[Tech Story] New Security Research: Supply Chain Attack on Composer, WordPress XXE Vulnerability

Busy week for our security research team! This week, we published two new articles describing high-impact vulnerabilities that we found in the most deployed PHP software, namely WordPress and Composer. Let’s have a quick introduction of what happened and you can find out more about the technical details in our blog posts!

PHP Supply Chain Attack on Composer (CVE-2021-29472)

Supply chain attacks are a hot topic for development organizations today. Last year, in the largest ever software supply chain attack, 18,000 SolarWinds customers were infected with a backdoor. Earlier this year, a security researcher was able to breach Apple, Microsoft, Paypal and other tech giants using a new supply chain attack technique.

Most PHP projects use Composer to manage and install their dependencies, easing the update process and ensuring that applications will effortlessly work across environments and versions. By default, Composer uses a public service named Packagist to associate page names and the services to fetch source code from: last month, the public packagist infrastructure served around 1.4 billion download requests!

We discovered a vulnerability in Composer that allowed us to leverage arbitrary command execution on Packagist.org. This access could have allowed us to backdoor packages served to specific users or widespread communities (e.g. Symfony users) by changing the URLs associated to a given package. This bug will be the perfect opportunity to discuss common argument injection patterns, the way it has been used to execute commands, and how to reduce the risk of supply chain attacks when such central components can be compromised. This vulnerability was also responsibly disclosed to Packagist’s security team; they managed to issue a first fix in less than 12 hours!

Read the blog post: PHP Supply Chain Attack on Composer

WordPress 5.7 XXE (CVE-2021-29447)

We recently improved our PHP security engine to detect more OWASP Top 10 and CWE Top 25 issue types. When testing our new analyzers against some of the most popular open-source PHP projects, an interesting issue was raised in the WordPress codebase.
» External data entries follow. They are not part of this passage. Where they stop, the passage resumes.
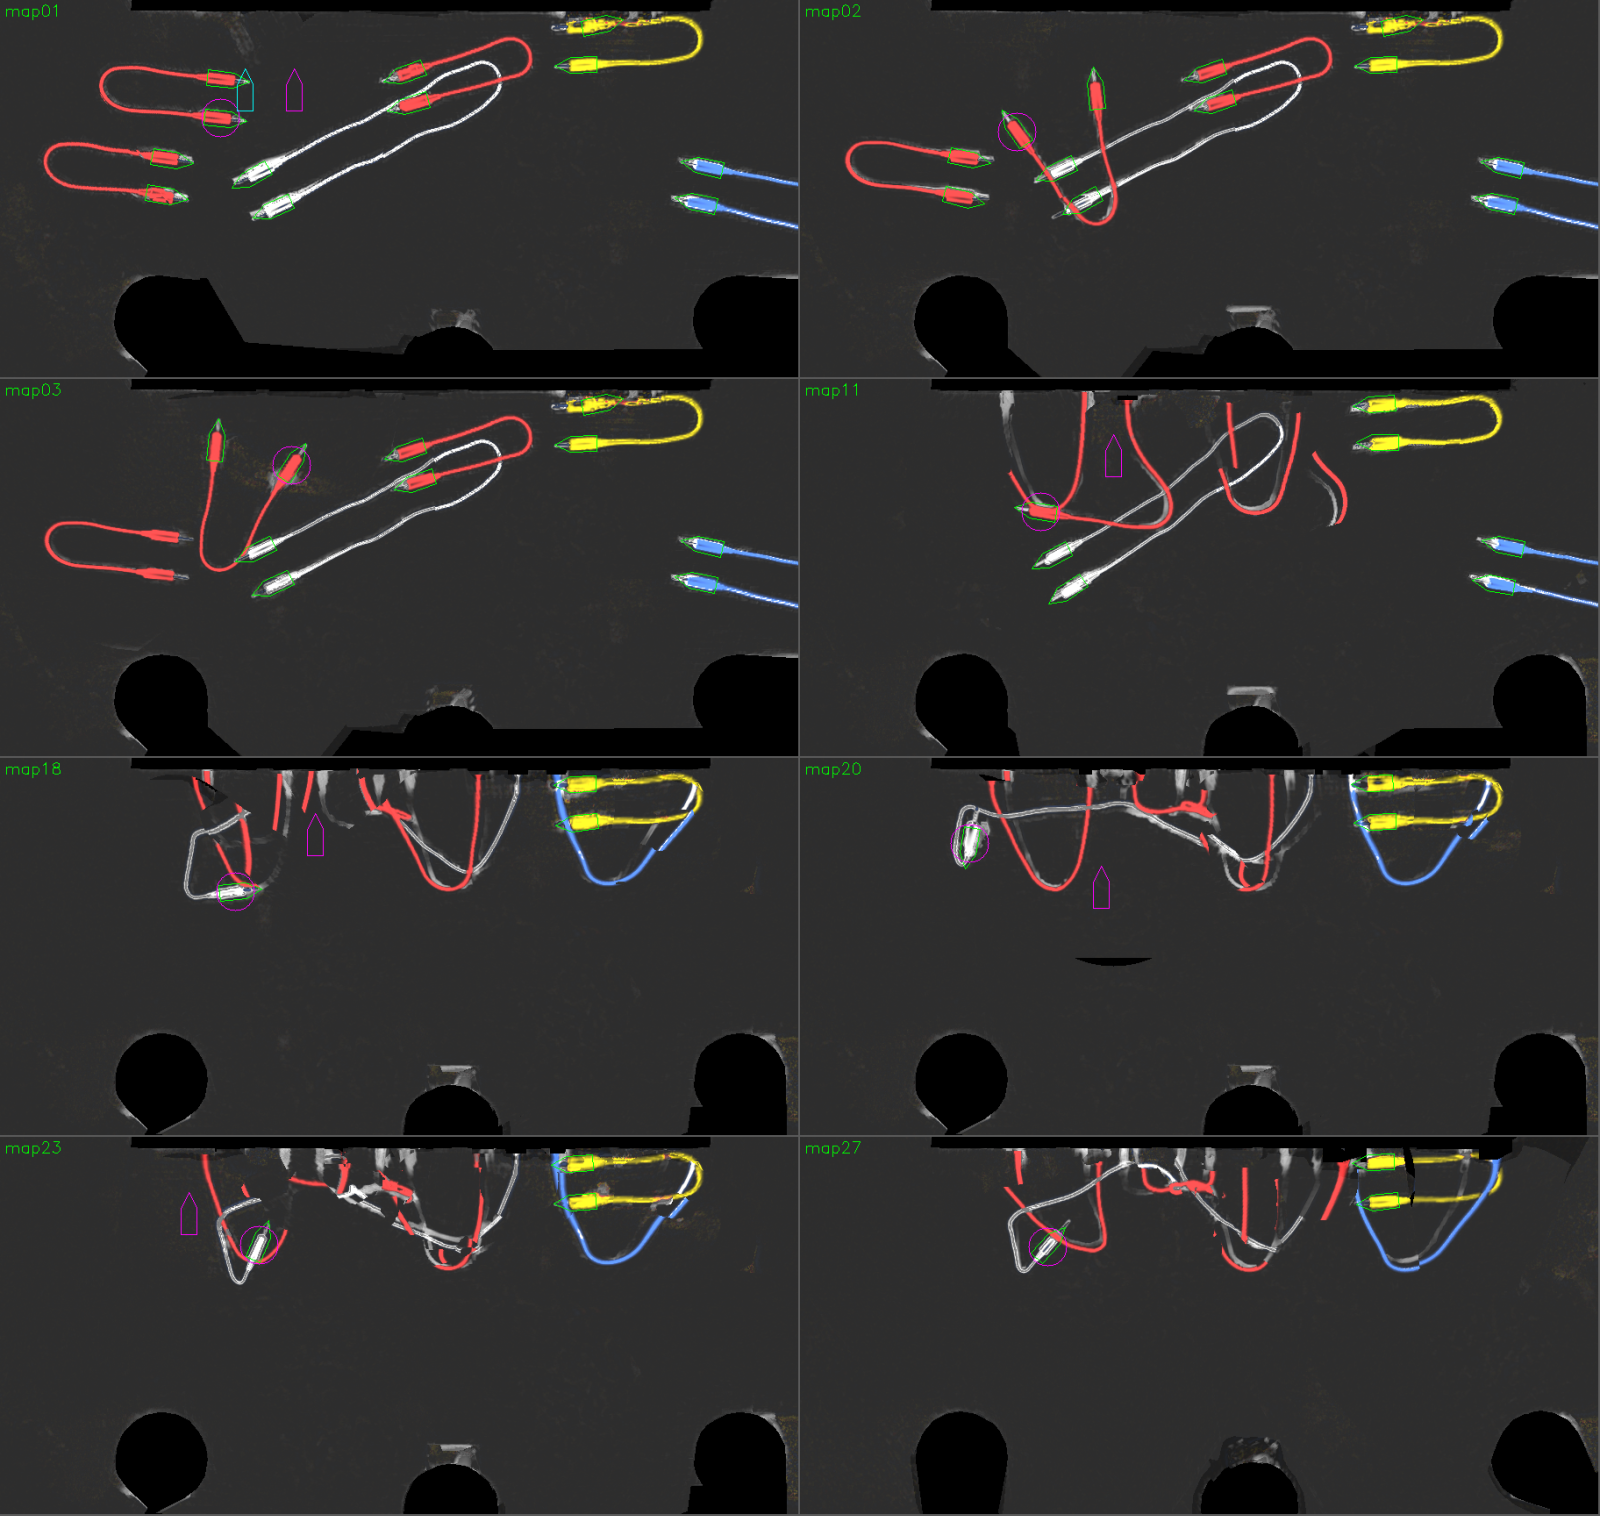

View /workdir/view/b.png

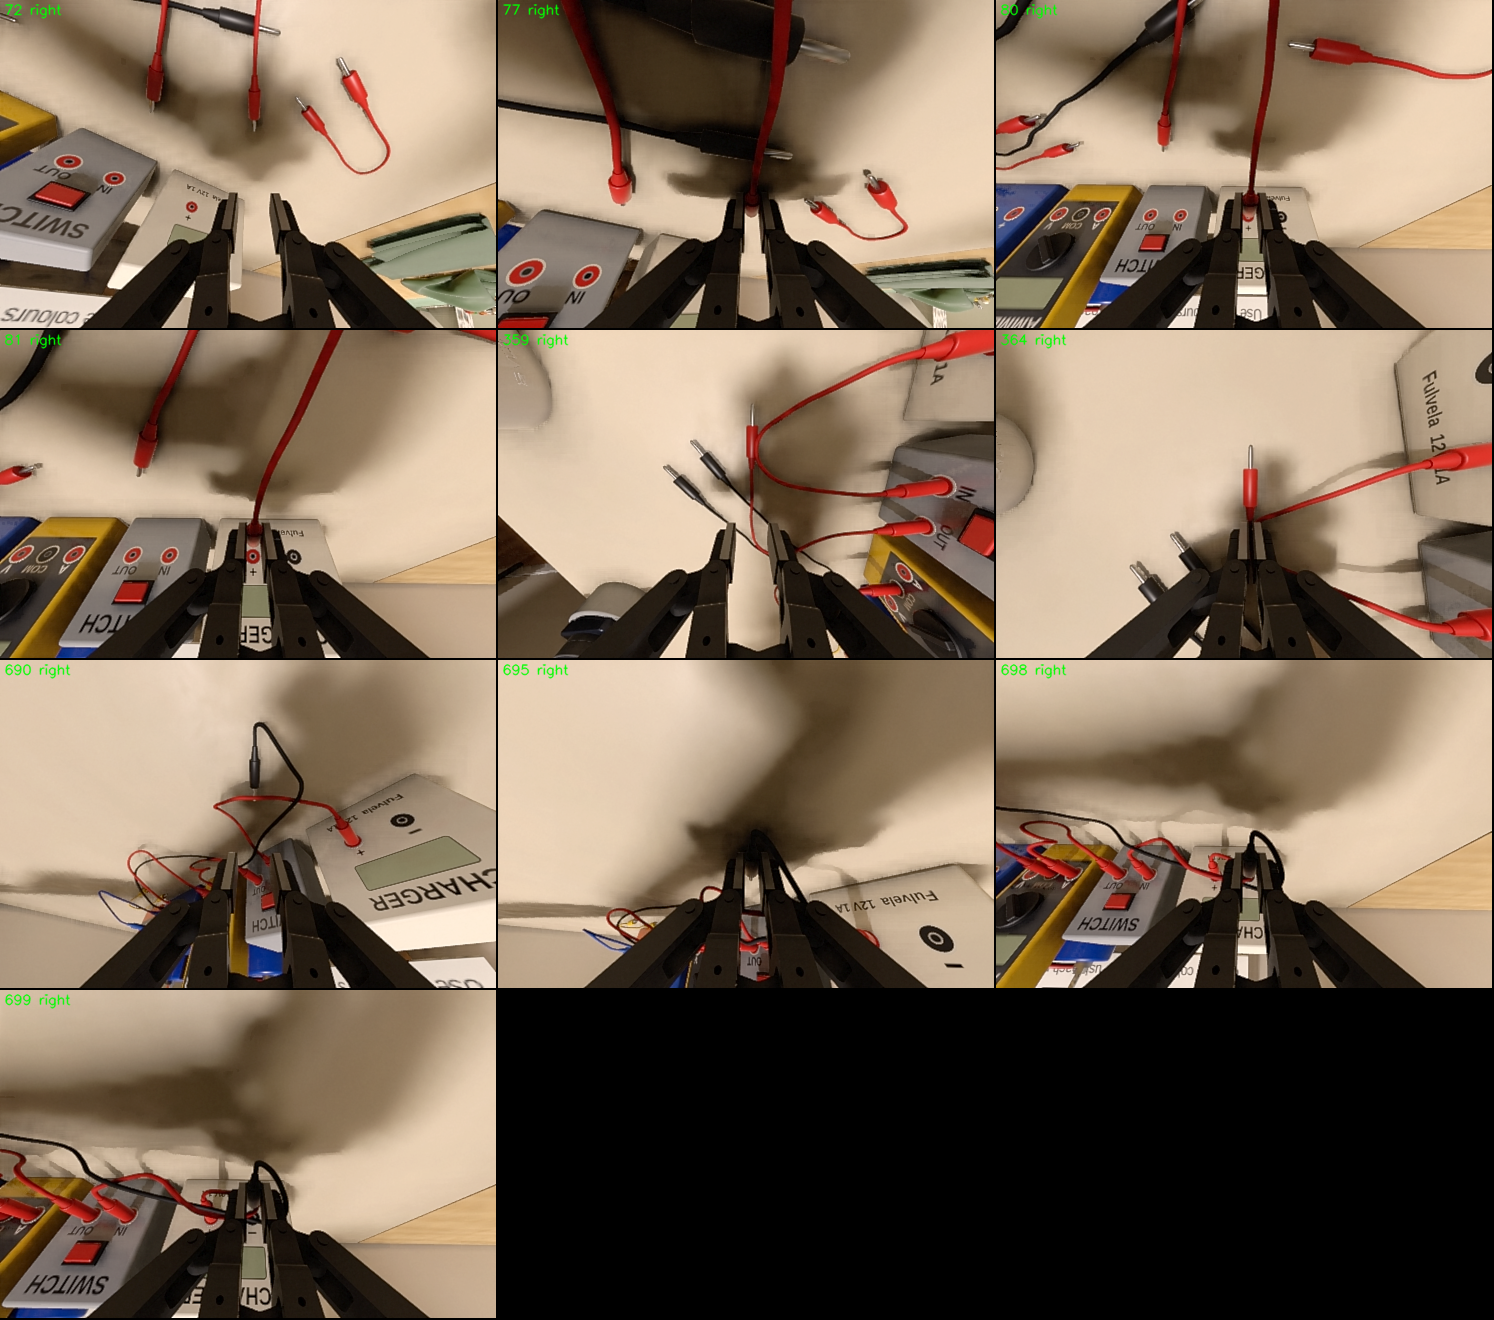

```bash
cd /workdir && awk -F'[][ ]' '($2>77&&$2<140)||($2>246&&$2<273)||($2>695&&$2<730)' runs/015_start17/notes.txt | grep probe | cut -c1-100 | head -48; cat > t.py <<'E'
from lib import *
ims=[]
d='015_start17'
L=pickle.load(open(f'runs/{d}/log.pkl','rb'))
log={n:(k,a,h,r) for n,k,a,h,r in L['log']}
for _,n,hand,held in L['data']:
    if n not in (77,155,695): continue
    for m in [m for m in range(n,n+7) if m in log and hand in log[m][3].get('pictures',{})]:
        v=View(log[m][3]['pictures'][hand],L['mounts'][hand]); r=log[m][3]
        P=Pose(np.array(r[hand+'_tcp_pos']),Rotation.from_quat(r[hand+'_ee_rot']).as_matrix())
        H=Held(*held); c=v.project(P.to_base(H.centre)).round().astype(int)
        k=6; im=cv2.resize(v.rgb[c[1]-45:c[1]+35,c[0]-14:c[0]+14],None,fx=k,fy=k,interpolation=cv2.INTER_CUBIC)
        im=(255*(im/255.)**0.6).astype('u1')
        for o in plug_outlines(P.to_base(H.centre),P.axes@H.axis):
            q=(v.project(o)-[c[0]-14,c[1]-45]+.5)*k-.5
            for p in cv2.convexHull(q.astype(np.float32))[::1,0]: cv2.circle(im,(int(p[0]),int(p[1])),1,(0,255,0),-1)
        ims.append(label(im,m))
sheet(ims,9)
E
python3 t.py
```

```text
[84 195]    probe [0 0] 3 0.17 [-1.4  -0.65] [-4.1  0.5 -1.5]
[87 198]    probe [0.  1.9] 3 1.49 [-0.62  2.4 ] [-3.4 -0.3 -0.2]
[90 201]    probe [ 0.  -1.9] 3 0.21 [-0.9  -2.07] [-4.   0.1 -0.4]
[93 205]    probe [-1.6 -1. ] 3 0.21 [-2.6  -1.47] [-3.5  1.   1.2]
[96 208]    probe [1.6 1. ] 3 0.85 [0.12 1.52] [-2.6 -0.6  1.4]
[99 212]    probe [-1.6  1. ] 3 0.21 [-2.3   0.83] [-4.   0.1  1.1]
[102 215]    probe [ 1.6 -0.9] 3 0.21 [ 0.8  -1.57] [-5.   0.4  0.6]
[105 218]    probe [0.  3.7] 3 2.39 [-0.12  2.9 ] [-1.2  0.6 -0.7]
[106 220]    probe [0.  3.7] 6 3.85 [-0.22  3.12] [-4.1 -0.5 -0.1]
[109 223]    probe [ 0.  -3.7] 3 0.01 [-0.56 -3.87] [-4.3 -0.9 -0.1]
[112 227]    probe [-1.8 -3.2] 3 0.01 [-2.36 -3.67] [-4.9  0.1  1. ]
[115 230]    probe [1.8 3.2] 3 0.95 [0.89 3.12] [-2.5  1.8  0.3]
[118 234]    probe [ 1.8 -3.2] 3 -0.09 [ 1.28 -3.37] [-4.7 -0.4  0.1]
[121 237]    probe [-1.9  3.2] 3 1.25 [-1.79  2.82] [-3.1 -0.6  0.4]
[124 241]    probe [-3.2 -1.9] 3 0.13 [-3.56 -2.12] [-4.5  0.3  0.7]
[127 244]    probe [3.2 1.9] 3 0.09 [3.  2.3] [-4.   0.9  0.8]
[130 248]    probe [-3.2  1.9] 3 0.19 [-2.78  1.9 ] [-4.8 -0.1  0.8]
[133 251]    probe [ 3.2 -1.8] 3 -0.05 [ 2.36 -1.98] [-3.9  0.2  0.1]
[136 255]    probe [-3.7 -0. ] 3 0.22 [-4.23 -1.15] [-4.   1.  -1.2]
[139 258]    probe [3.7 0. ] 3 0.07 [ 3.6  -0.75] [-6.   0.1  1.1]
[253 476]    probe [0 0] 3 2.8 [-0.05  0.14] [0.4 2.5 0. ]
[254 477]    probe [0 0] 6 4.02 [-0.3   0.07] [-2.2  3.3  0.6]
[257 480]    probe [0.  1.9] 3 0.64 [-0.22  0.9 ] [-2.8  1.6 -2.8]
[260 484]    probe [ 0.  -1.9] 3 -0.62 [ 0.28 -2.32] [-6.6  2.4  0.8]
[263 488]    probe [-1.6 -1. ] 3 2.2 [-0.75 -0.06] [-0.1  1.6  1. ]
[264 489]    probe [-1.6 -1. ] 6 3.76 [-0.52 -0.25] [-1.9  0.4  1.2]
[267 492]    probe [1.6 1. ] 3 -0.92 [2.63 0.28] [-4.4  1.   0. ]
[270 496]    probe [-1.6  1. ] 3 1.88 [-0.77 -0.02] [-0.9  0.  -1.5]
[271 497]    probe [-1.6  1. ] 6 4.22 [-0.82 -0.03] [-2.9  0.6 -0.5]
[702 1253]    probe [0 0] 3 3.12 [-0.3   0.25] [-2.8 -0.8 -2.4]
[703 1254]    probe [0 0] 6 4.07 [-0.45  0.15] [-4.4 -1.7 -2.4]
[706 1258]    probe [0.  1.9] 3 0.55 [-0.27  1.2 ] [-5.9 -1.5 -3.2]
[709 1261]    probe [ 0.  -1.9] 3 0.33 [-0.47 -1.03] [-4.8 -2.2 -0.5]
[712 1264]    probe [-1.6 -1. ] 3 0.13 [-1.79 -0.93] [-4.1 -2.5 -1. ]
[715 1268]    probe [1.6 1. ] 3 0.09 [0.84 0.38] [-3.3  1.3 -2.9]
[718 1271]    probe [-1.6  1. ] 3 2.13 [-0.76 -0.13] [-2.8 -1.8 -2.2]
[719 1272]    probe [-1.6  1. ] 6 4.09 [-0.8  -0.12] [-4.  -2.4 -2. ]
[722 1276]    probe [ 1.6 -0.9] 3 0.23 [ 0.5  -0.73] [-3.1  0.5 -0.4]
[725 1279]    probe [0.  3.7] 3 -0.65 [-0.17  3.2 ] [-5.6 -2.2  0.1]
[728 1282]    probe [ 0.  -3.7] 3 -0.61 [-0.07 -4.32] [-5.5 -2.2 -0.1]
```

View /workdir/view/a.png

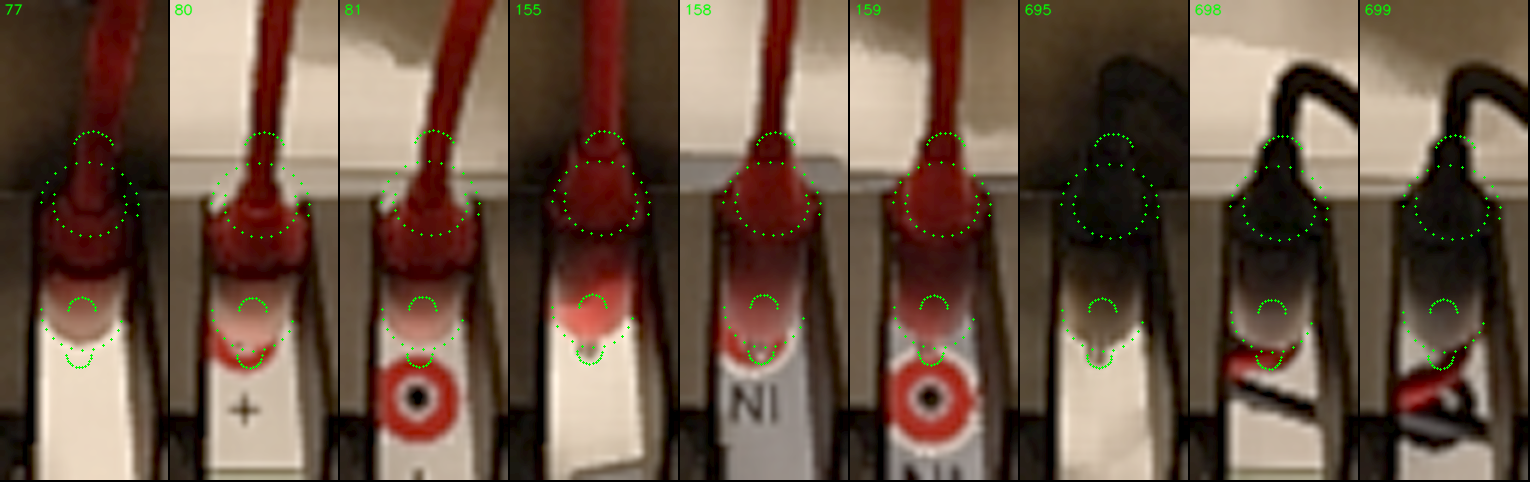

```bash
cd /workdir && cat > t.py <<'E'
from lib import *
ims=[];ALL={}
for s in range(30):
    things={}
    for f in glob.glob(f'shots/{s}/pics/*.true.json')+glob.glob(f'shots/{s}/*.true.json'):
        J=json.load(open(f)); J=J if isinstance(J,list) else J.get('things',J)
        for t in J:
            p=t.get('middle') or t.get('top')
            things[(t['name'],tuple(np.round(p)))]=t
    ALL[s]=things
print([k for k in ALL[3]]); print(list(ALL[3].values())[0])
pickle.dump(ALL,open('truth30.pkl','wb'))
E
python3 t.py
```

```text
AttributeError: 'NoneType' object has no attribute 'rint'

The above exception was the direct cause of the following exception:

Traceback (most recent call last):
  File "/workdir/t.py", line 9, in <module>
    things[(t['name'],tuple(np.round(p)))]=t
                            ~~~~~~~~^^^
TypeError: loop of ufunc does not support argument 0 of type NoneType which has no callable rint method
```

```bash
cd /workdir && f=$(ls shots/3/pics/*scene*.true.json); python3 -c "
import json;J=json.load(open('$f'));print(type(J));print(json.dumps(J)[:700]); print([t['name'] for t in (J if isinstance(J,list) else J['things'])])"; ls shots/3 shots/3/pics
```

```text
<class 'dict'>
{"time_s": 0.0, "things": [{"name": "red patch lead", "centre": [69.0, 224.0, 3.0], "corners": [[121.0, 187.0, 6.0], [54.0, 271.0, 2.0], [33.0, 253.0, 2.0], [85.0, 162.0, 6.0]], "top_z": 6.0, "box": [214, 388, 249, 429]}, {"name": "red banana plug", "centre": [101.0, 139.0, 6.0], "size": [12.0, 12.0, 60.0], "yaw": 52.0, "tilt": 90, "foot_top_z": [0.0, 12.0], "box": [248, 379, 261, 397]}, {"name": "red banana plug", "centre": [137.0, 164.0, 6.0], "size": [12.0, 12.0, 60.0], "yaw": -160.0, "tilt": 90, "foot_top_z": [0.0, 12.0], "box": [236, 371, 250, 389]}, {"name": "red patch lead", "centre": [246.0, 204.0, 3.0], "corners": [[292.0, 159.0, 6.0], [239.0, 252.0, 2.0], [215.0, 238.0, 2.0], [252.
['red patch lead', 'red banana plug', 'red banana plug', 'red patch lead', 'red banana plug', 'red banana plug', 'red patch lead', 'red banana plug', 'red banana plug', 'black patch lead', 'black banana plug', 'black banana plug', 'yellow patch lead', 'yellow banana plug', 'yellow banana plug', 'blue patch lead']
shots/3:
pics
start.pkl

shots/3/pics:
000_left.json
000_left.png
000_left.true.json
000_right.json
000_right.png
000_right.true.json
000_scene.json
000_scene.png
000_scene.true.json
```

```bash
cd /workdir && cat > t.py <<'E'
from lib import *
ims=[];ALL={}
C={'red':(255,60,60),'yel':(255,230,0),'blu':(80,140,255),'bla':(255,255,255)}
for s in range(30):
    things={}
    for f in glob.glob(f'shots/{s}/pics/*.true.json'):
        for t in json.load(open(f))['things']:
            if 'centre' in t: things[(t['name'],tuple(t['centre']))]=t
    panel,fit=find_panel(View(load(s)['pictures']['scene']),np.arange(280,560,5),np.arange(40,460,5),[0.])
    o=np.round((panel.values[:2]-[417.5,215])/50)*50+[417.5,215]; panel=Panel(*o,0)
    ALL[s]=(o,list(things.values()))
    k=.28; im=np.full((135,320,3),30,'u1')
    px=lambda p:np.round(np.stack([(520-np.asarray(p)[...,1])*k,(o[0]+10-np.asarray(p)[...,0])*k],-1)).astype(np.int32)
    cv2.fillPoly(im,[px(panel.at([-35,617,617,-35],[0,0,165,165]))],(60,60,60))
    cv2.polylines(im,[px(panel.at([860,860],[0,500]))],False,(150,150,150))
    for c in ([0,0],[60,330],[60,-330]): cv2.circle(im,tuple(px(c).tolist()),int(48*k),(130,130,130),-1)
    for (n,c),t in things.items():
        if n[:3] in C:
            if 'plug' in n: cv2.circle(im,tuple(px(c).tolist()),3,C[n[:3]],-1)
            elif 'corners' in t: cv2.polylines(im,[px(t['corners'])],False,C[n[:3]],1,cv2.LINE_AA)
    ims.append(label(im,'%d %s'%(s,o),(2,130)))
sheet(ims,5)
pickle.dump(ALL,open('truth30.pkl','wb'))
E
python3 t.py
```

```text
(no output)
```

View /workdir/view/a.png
WordPress is the world’s most popular content management system that is used by approximately 40% of all websites. This wide adoption makes it one of the top targets for cyber criminals. Its code is heavily reviewed by the security community and by bug bounty hunters that get paid for reporting security issues. Critical code issues rarely slip through their hands.

In this blog post we are investigating the new vulnerability reported by our analyzer. We explain its root cause, related to PHP 8, and demonstrate how an attacker could leverage it to undermine the security of a WordPress installation. We responsibly disclosed the code vulnerability to the WordPress security team who fixed it in the latest version 5.7.1 and assigned CVE-2021-29447.